Welcome Week ‘23: Perspectives of a first year
From debates to races, Welcome Week can be a wild experience.
For many first-years, Welcome Week can be a relief after navigating the esoteric enrolment processes and other impossibly user-unfriendly websites — now the real university experience begins. Although many fleeting friendships were developed in the lines for Redbull and free toothpaste, Welcome Week was definitely a mixed bag of experiences.
Like lambs to the slaughter, the early morning empty stalls and Eastern Avenue buildings led me to a Socialist Alternative recruitment drive instantly. I’d barely left my bus before being asked “Do you care about left-wing politics?” and a flyer thrust into my hands. “Meet the socialists,” the poorly cropped paper tells me. No, thanks.
We kept slipping between SAlt’s recruiters until we finally reached the Quad, walking past the damned who were too nice to say no. God knows it’ll be impossible to unsubscribe from their mailing list.
After a confusing hour where my student mentor led four of us into a strange, empty room off of the Great Hall and abandoned us, we were finally led to a lecture theatre where various academics took the stage. By the second hour, many had grown hungry, talking over SRC President Lia Perkins and club representatives out of — what was hopefully — restlessness.
Finally offered the free lunch, my mentor group seemingly disbanded in the hoard and never re-formed, so I tagged along with another group for the “Amazing Race.”
Handed a yellow piece of paper, where a set of four ingenious and brain-teasing challenges were laid out, including but not limited to, theorising where a staircase led to — “creative answers only!” — and counting how many gargoyles were in a specific area.
During the “race”, we soon realised that we had no competitors, as almost all students had left. I quietly slipped away too.
Braving the impenetrable thickets of students, I found myself desperately navigating around lines that cut through busy thoroughfares as I got acquainted with the clubs, societies, and political factions of USyd.
Like death and taxes, SAlt proved themselves to, again, be one of the certainties of life.
We soon became acquainted with minions of the Conservative Club, who paraded around with a Steven Crowder-esque sign asking “How many people has socialism killed?” in which people would tally under the options “100 mil or am I wrong”. One then donned an Israeli flag and yelled some unintelligible nonsense towards the left-wing stalls.

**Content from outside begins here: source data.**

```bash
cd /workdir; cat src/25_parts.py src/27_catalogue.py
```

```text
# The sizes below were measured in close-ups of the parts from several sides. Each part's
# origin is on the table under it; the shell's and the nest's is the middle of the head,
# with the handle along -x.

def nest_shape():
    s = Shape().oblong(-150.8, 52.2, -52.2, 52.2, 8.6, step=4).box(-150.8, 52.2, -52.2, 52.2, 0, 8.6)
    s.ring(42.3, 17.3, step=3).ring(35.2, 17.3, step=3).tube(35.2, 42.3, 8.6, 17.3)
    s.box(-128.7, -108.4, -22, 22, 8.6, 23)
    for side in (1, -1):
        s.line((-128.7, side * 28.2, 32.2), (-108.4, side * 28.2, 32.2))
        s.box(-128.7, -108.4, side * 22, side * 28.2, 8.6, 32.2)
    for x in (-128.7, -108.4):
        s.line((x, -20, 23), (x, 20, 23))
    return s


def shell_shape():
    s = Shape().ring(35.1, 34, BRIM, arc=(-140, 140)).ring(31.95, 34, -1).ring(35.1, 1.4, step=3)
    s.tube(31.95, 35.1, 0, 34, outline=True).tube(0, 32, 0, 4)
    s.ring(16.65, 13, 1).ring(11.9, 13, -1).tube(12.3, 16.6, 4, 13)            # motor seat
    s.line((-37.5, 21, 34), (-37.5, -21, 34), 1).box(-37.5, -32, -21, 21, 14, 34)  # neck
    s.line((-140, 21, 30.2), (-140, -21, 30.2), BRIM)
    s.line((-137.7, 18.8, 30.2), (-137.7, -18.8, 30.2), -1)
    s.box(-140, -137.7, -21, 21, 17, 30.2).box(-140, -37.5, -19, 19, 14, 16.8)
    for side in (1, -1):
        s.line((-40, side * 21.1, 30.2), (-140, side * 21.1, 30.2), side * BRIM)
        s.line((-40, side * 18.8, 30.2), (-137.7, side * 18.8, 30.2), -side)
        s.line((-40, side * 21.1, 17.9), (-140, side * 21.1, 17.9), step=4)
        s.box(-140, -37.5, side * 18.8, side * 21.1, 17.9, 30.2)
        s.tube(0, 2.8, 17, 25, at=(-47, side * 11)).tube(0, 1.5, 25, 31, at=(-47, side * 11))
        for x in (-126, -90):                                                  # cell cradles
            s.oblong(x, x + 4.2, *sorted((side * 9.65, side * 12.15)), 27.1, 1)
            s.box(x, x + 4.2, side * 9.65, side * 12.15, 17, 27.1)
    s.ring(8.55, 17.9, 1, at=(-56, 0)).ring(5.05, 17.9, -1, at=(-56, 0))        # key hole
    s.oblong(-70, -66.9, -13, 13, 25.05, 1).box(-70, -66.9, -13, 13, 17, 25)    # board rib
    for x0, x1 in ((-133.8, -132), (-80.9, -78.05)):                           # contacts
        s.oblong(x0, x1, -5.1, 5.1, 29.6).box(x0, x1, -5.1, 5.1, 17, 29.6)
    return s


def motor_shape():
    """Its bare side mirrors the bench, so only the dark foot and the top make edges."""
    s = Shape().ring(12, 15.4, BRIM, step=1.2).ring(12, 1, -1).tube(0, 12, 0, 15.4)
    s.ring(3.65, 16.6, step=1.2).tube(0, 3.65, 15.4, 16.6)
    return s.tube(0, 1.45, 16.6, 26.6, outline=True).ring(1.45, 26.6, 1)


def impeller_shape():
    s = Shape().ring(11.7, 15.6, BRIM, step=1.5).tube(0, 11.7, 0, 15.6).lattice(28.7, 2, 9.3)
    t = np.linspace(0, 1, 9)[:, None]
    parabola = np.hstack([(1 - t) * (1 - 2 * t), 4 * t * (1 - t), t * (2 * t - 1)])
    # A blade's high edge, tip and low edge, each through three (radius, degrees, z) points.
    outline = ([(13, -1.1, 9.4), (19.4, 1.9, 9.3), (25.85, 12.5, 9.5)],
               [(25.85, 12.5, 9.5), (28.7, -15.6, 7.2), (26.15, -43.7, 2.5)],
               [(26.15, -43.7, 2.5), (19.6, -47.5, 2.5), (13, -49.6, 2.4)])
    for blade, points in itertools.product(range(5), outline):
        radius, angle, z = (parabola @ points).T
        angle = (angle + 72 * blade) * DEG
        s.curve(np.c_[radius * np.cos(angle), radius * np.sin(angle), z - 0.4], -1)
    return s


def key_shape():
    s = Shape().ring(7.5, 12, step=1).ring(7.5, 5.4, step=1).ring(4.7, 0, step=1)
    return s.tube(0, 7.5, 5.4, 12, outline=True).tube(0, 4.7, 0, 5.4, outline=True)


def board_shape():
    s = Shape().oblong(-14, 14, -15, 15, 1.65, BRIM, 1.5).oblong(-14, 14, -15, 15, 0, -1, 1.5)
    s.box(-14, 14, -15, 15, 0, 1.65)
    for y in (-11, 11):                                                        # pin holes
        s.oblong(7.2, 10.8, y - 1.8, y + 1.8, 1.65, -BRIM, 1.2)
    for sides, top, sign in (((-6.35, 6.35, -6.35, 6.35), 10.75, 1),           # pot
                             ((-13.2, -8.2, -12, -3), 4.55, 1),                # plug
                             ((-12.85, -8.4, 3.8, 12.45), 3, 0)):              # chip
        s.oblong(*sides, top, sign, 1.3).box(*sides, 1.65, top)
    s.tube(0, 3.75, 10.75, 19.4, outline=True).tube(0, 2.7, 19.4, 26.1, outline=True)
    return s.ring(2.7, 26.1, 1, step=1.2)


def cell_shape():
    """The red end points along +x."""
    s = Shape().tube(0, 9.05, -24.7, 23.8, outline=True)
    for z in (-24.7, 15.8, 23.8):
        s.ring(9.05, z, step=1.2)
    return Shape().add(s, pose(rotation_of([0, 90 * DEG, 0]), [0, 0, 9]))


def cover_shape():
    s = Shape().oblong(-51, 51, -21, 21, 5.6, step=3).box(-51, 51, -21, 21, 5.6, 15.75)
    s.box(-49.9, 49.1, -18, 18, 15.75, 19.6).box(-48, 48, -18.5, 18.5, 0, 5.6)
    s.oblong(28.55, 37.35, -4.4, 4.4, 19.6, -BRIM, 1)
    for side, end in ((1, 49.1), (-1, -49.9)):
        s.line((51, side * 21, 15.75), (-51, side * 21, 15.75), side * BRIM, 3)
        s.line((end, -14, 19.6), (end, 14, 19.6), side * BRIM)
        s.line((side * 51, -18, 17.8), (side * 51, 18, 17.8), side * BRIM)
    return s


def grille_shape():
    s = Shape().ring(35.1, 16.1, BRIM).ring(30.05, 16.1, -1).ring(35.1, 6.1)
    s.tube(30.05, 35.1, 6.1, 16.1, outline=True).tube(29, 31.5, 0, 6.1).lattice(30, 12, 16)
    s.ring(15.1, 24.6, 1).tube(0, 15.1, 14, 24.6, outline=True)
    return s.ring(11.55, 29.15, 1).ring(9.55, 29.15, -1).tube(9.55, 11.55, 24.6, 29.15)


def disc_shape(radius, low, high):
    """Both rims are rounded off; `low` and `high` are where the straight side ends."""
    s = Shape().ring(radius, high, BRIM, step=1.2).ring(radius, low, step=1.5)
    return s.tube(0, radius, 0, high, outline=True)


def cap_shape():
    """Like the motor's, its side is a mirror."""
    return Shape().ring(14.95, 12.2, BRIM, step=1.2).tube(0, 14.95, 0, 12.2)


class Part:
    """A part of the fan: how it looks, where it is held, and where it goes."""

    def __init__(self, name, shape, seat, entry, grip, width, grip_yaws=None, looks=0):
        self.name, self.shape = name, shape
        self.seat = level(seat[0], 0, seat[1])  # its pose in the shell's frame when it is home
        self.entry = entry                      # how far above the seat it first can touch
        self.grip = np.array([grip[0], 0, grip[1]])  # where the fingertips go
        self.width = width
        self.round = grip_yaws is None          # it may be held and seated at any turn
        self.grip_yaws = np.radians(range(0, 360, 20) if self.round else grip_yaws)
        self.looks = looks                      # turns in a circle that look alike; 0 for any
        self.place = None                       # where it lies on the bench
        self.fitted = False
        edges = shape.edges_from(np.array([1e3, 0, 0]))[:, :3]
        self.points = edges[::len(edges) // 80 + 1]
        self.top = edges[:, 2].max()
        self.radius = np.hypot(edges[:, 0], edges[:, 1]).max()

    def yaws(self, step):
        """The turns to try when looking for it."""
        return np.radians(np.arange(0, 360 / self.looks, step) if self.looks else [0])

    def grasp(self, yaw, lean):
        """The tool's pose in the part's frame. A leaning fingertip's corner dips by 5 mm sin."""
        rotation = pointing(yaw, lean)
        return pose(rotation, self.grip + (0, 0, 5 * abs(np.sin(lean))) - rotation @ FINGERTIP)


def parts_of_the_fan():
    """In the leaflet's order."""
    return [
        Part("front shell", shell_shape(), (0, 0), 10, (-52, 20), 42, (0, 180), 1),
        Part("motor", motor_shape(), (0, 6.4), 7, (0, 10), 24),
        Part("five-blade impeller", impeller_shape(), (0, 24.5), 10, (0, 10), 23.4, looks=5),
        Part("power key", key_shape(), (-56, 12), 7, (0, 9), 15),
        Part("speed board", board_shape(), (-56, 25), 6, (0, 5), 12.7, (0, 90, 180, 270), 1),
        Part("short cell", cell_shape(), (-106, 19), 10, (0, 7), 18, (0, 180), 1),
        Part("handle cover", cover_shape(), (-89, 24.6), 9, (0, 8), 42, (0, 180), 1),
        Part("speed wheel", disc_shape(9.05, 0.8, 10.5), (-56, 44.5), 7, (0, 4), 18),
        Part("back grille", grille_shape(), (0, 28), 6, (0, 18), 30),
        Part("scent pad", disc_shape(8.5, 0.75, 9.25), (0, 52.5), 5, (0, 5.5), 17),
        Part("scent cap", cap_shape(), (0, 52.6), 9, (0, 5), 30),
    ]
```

A group of college girls then approached the Wom*n’s Collective stall, claiming to be offended by the stickers that read “burn the colleges”. With the entitlement of someone whose nuggets had been forgotten at McDonald’s, they demanded to speak to someone higher up to complain, despite those who created the stickers being there at the stall.
The organ blared Star Wars’ Imperial March for the half empty Great Hall as six academics made their way to the stage to debate what “power” is. Allotted 5 minute speaking times, each debater argued what power is with regards to their specific faculty — clearly with the intention of showing us how FASS courses intersect.
It was fairly lighthearted, with Professor Jioji Ravulo’s speech beginning with a musical act of “Lean on Me” by Bill Withers. Although, it seemed the only thing many speakers leaned on was swearing for a cheap laugh from students who’d never heard a teacher curse.
Professor Sonja Van Wichelen argued that by not clapping after her speech, we would reclaim personal power and subvert the system — the system being the Decibel X app that served as an ‘applause-o-meter’ to decide the winner of the debate.
Her speech concluded to applause.
Some speakers were surprisingly engaging, particularly the opening speech by Dr Paul Dwyer who pretended to be the “villainous John Howard”. He demonstrated the power of symbolic gestures, casting us as the delegates who physically turned their backs towards Howard during the 1997 Reconciliation Convention.
Although it was proudly branded as a socratic debate several times, there was no time for questions or rebuttals, leaning more towards a socratic seminar — although one key aspect of the seminar is that it is not a debate and thus there is no winner.
So, despite barely being a debate, Dr Anne Rogerson was crowned the winner by Decibel X, donning a laurel made of plastic leaves.
And despite the sea of white bucket hats and constant Harry Potter references, Welcome Week did prove to be a somewhat pleasant introduction to campus life. We’ve seen the political clashes and recruiting drives. We’ve endured the disorganised and somewhat ridiculous events hosted by the university. And we’ve battled with the constant volley of “what are you studying?”
We’re basically university veterans by now.